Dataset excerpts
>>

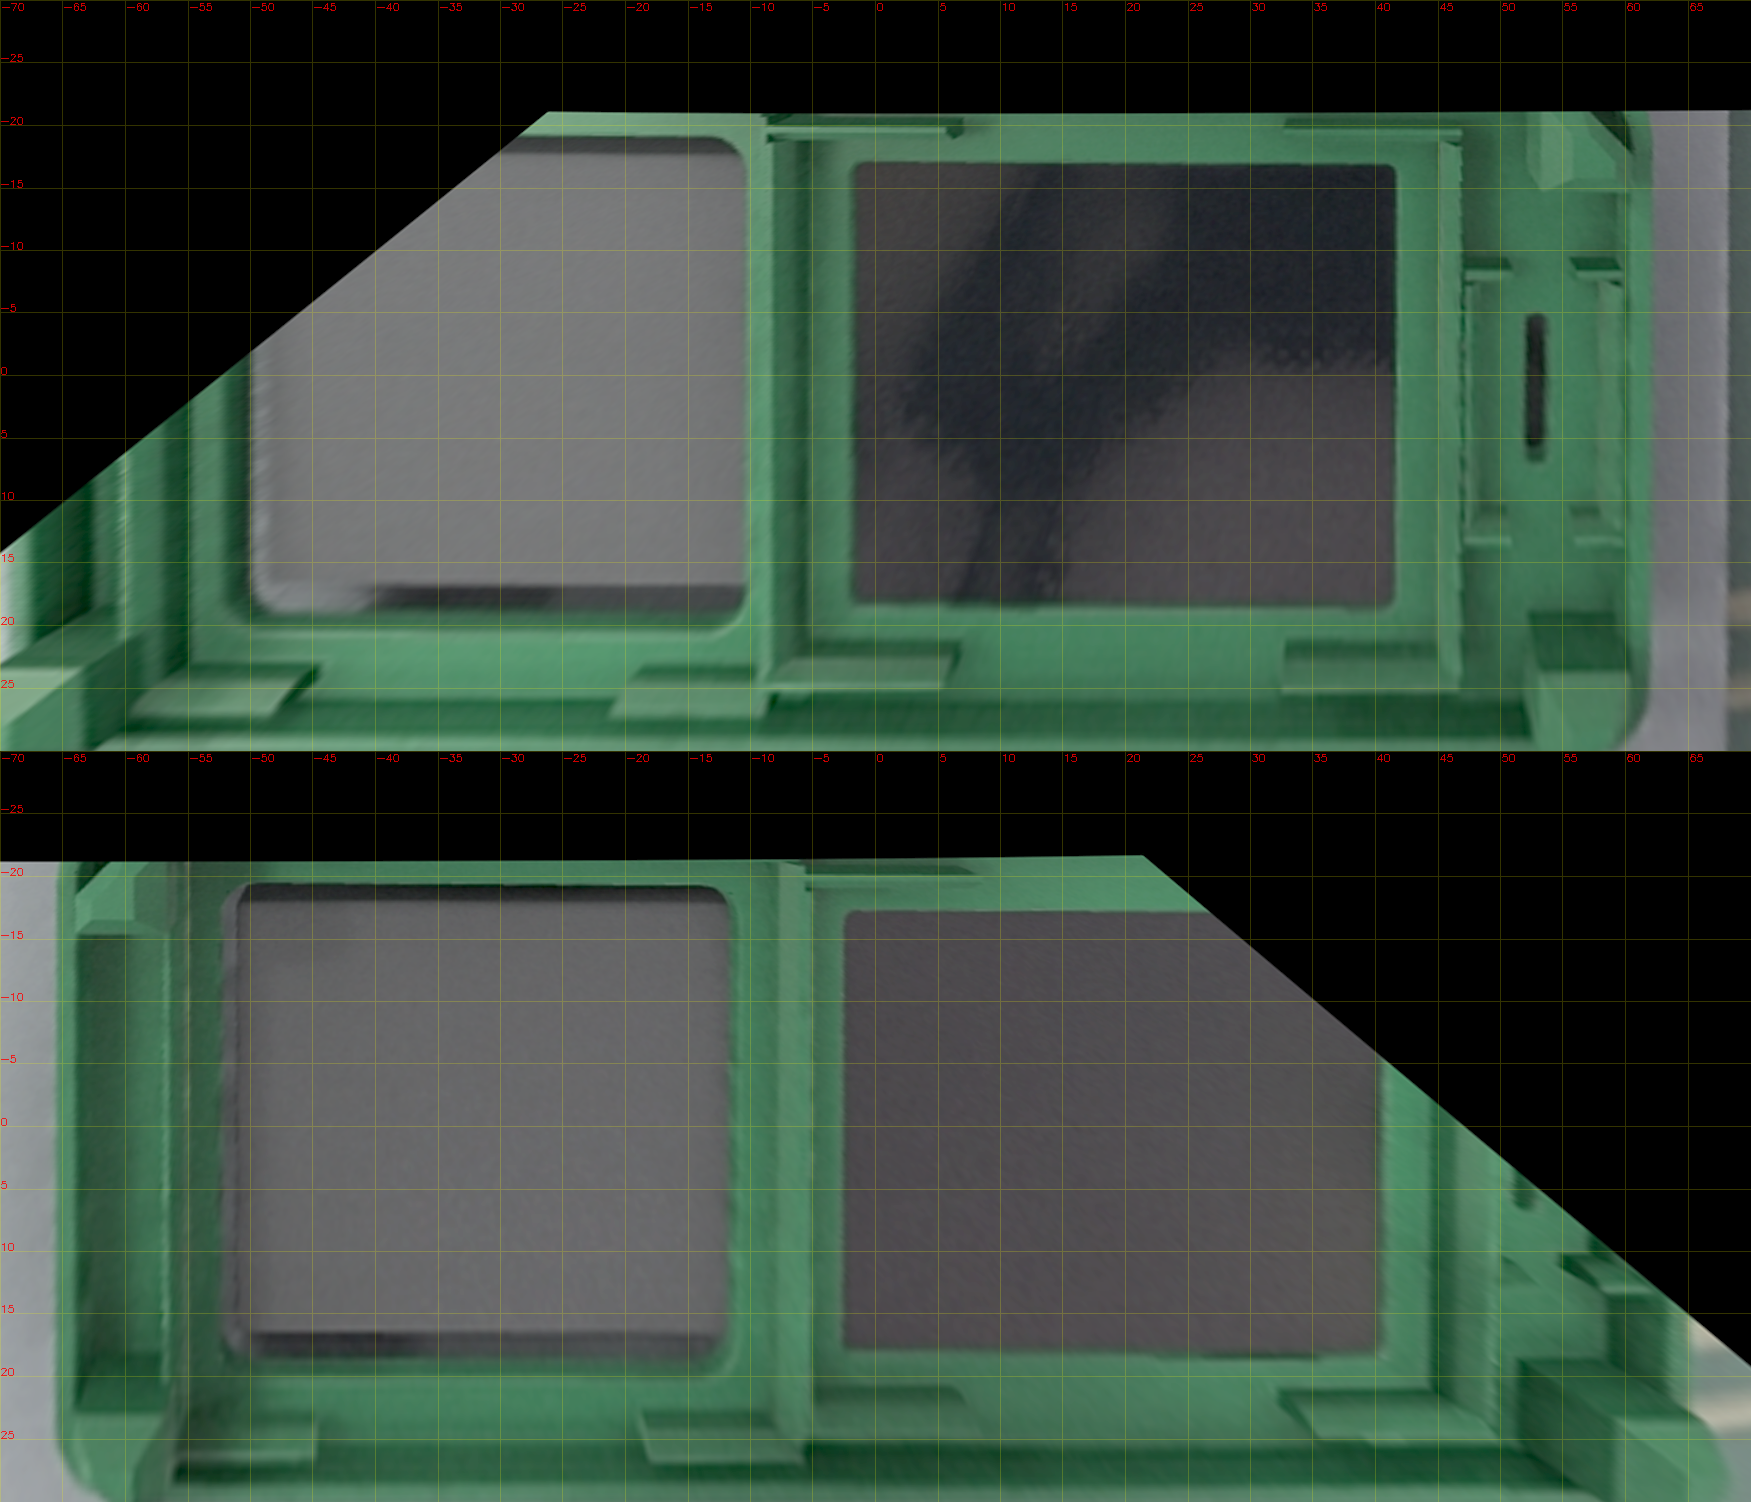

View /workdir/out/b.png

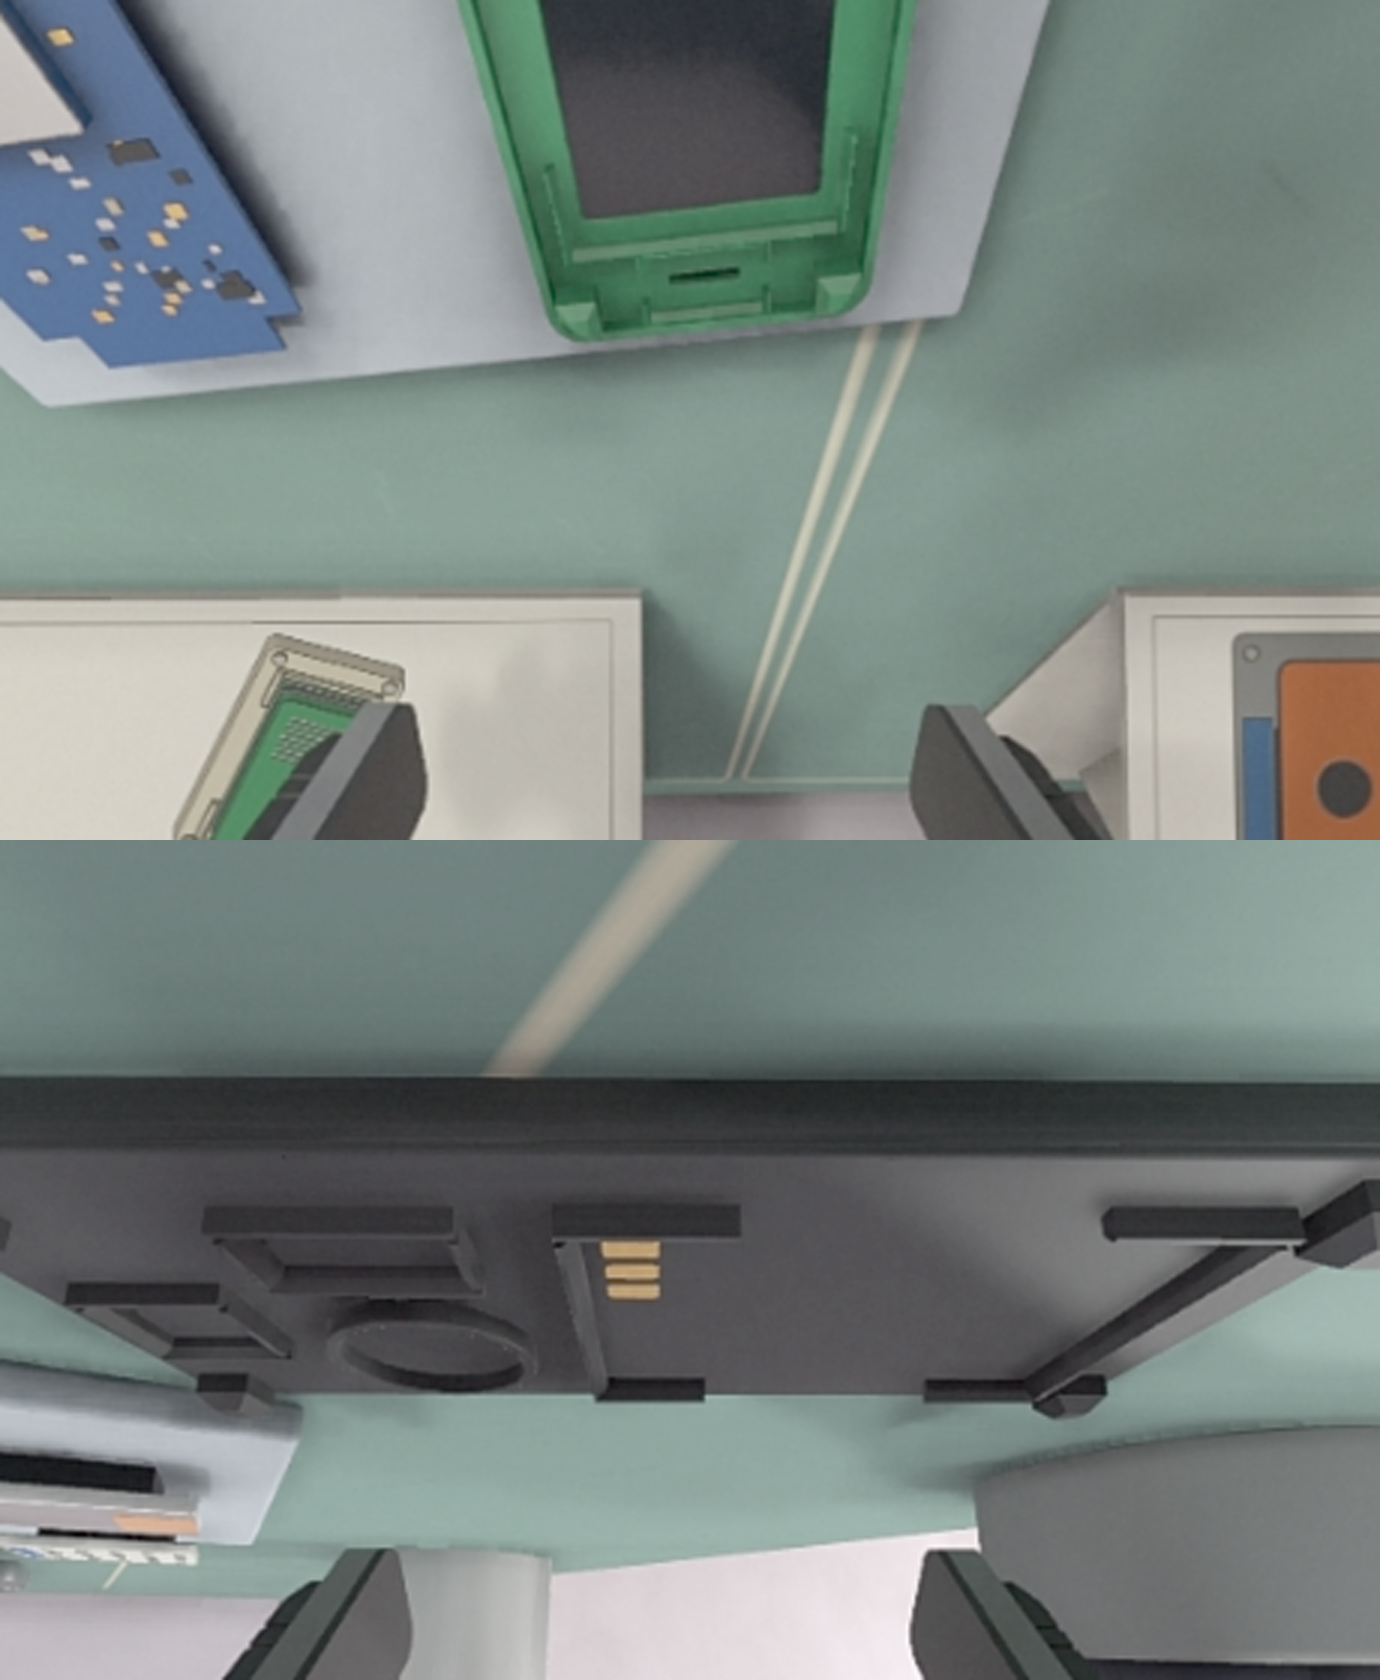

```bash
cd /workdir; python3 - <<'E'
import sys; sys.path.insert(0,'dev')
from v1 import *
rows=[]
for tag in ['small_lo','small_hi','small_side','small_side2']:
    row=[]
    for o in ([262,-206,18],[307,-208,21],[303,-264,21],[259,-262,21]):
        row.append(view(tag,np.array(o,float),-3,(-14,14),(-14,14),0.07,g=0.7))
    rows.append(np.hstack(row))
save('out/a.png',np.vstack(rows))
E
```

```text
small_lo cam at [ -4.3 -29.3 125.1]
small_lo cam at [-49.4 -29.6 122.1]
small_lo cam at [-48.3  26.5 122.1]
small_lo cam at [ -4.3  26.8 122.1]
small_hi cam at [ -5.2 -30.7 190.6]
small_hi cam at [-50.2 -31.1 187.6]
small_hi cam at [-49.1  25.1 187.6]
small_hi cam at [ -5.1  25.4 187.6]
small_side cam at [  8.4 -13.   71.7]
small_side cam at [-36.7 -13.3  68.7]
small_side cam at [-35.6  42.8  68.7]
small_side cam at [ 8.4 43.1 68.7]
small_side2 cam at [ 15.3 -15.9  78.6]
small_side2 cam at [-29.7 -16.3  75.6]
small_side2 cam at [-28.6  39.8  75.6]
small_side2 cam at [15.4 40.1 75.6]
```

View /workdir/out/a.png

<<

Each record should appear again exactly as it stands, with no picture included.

View /workdir/out/b.png


```bash
cd /workdir; python3 - <<'E'
import sys; sys.path.insert(0,'dev')
from v1 import *
rows=[]
for tag in ['small_lo','small_hi','small_side','small_side2']:
    row=[]
    for o in ([262,-206,18],[307,-208,21],[303,-264,21],[259,-262,21]):
        row.append(view(tag,np.array(o,float),-3,(-14,14),(-14,14),0.07,g=0.7))
    rows.append(np.hstack(row))
save('out/a.png',np.vstack(rows))
E
```

```text
small_lo cam at [ -4.3 -29.3 125.1]
small_lo cam at [-49.4 -29.6 122.1]
small_lo cam at [-48.3  26.5 122.1]
small_lo cam at [ -4.3  26.8 122.1]
small_hi cam at [ -5.2 -30.7 190.6]
small_hi cam at [-50.2 -31.1 187.6]
small_hi cam at [-49.1  25.1 187.6]
small_hi cam at [ -5.1  25.4 187.6]
small_side cam at [  8.4 -13.   71.7]
small_side cam at [-36.7 -13.3  68.7]
small_side cam at [-35.6  42.8  68.7]
small_side cam at [ 8.4 43.1 68.7]
small_side2 cam at [ 15.3 -15.9  78.6]
small_side2 cam at [-29.7 -16.3  75.6]
small_side2 cam at [-28.6  39.8  75.6]
small_side2 cam at [15.4 40.1 75.6]
```

View /workdir/out/a.png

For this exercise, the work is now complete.